Poem: Pletho on Prayer

I learned to pray to the seablue sky
when all the voices of heaven were mute
The angels—birds--were my company,
and darkness the only absolute;
souls rustled light in the leaves of trees
and blood pulsed rising up in their trunk;
Dull sparrows tittered out memories—
a thousand lives and their passions shrunk
down to the bones of Aeolian lust.
Gone are those kingdoms amid the clouds,
the sermons spelled out in blowing dust;
the leaves have withered into a shroud,
but sometimes the arms of Zeus at night
still glisten lightning in the cold rain,
and in the southing of geese in flight
the pagan heart will beat Greek again.

George Gemistus "Pletho[n]" was an influential Byzantine Platonist of the 15th century. He taught members of the imperial family and, in his capacity as philosopher, joined the Greek delegation to the Council of Ferrara/Florence, which had been called as a last ditch effort to heal the schism. His lectures on Plato and the Neoplatonists so impressed Cosino de Medici that he devoted his ward, Marsilio Ficino, to the study of Greek and founded the Platonic Academy, an event of fundamental--and sinister--importance in European history. Pletho had concealed his growing attachment to what he thought was the old religion of the Greeks, though it was in fact NeoPlatonic Neopaganism, but some part of his explicitly pagan work The Laws came to the attention of his more Orthodox friends. However the last fragment of the Roman Empire had more on its hands in the 1450's than a brilliant pagan

I make no claims for the merit of this poem, except as it tends to illustrate the point I made about Tennyson, that imaginations frequently stray "off the reservation." I don't recall exactly, but I believe it was written in McClellanville, SC about 1975, after an impressive thunder storm.

The form is rhyming quatrains--though the rhymes are deliberately not entirely strict--of 9 syllable lines. The pattern is most clear in the first line. Instead of the usual 8 syllable line, alternating unaccented with accented syllables, there is an additional unaccented syllable after the fifth syllable--in this case "the". It is a faint echo of a series of attempts to capture some of the flavor of classical meters. This line does not correspond to any well-known Greek pattern, but it is reminiscent of the longer Alcaic line: x-u-x -uu-u-. Obviously, any bonehead English major would spot the motive.

Avatar photo

Thomas Fleming

Thomas Fleming is president of the Fleming Foundation. He is the author of six books, including The Morality of Everyday Life and The Politics of Human Nature, as well as many articles and columns for newspapers, magazines,and learned journals. He holds a Ph.D. in Classics from the University of North Carolina, Chapel Hill and a B.A. in Greek from the College of Charleston. He served as editor of Chronicles: a Magazine of American Culture from 1984 to 2015 and president of The Rockford Institute from 1997-2014. In a previous life he taught classics at several colleges and served as a school headmaster in South Carolina

8 Responses

  1. Allen Wilson says:

    That poem is quite good, and it has an effect. It captures the imagination and it seems to build somehow as it goes toward the end. It’s almost as if Pletho himself is actually speaking.

  2. Robert Reavis says:

    Well I like the poem regardless of any pantheistic or pagan qualities as it at least recognizes the obvious spirits in things and is therefore infinitely more informative than the positivist prose posing as poetry my poor chidden have had to read and pretend to study.

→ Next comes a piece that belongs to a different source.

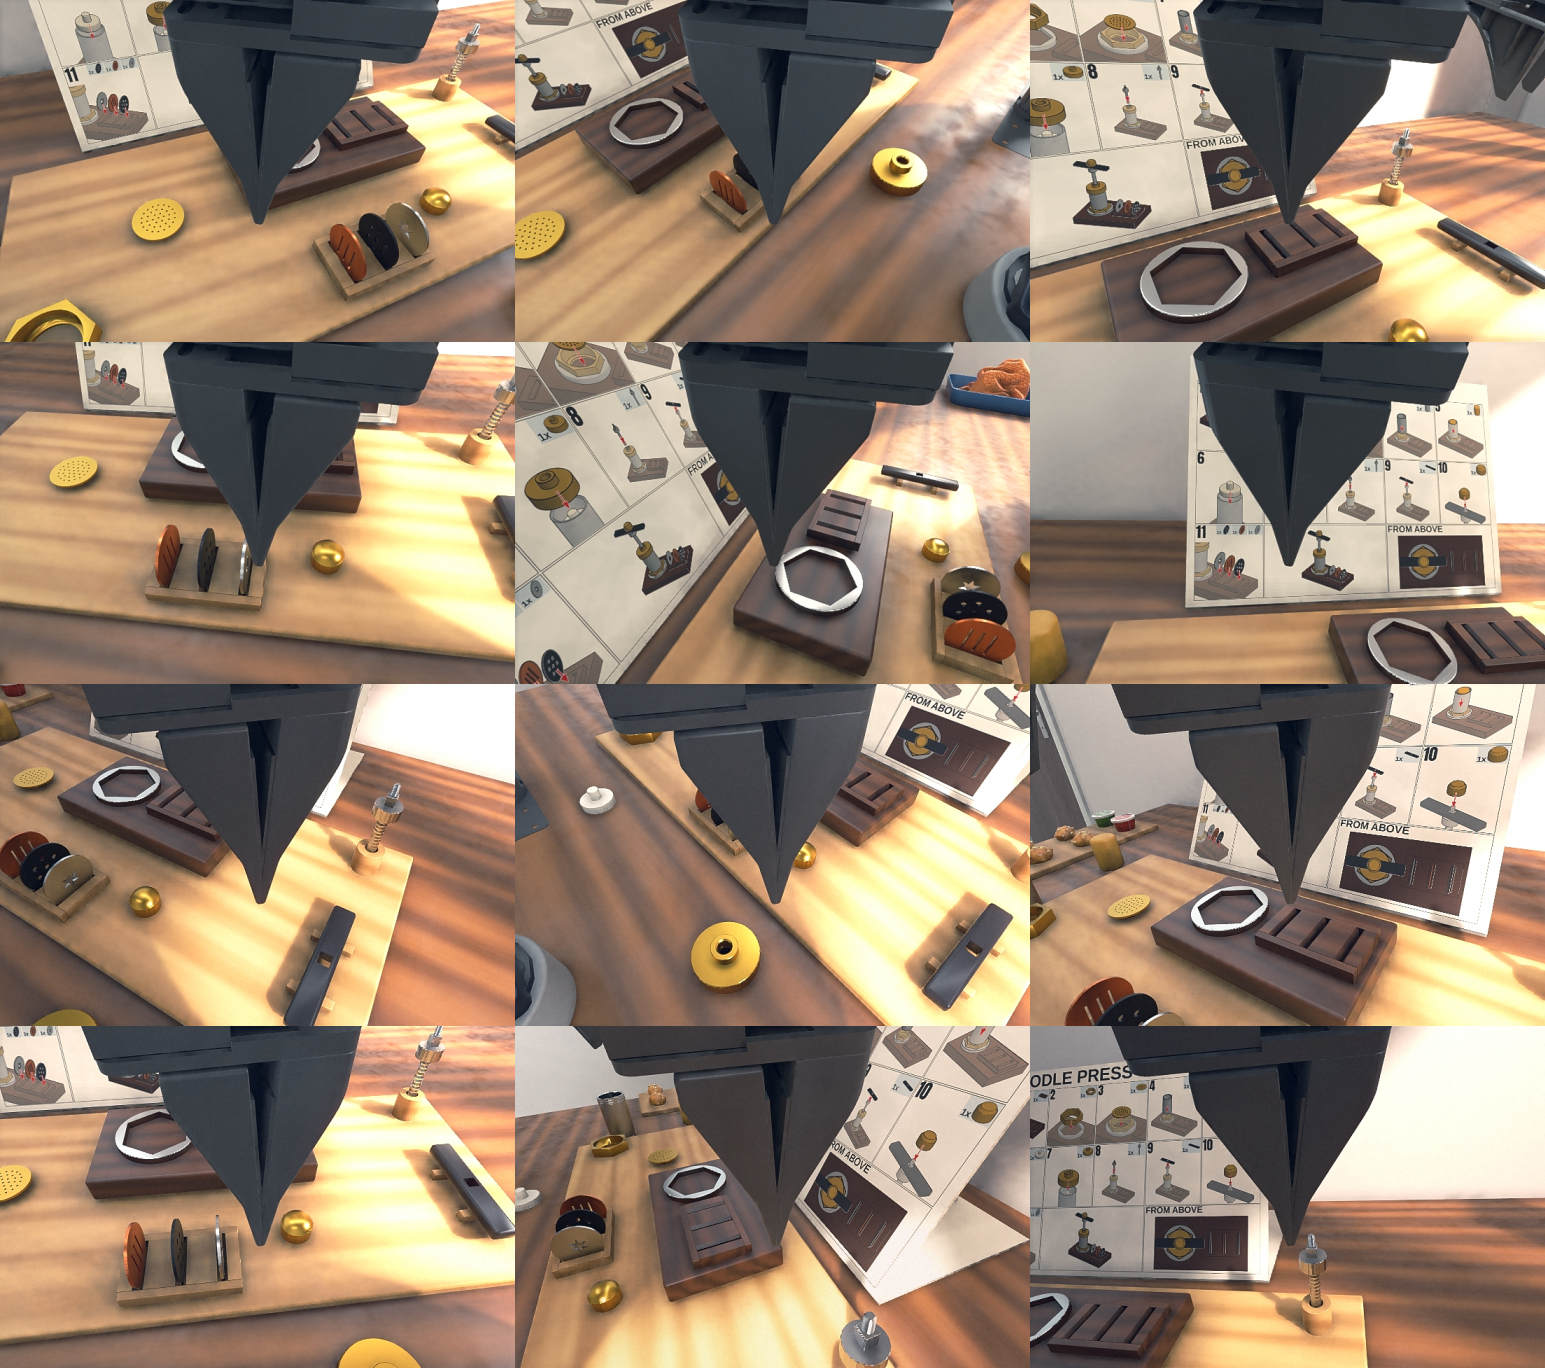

  3. Avatar photo Thomas Fleming says:

    Robert, it may amuse you to know that the title was an afterthought. Will I see you, dei violent, in Charleston? I am still planning on making it.

  4. Robert Reavis says:

    Yes, that’s the plan. And looking forward to it.

  5. Avatar photo Thomas Fleming says:

    Sorry for the dei violent, which came by way of the spellcheck

  6. Robert Reavis says:

    I am chuckling and have paid my registration looking forward to seeing you very much and most grateful your mild but surprised fall has only slowed your pace but not your destination..

  7. Avatar photo Thomas Fleming says:

    The body is operating mostly on reserve power, but from the chin up, I feel if anything more vital

  8. Jacob Johnson says:

    It is good to see the technical explanation of the poem here as it is a trustworthy source for this type of thing in a world of increasingly unreliable sources.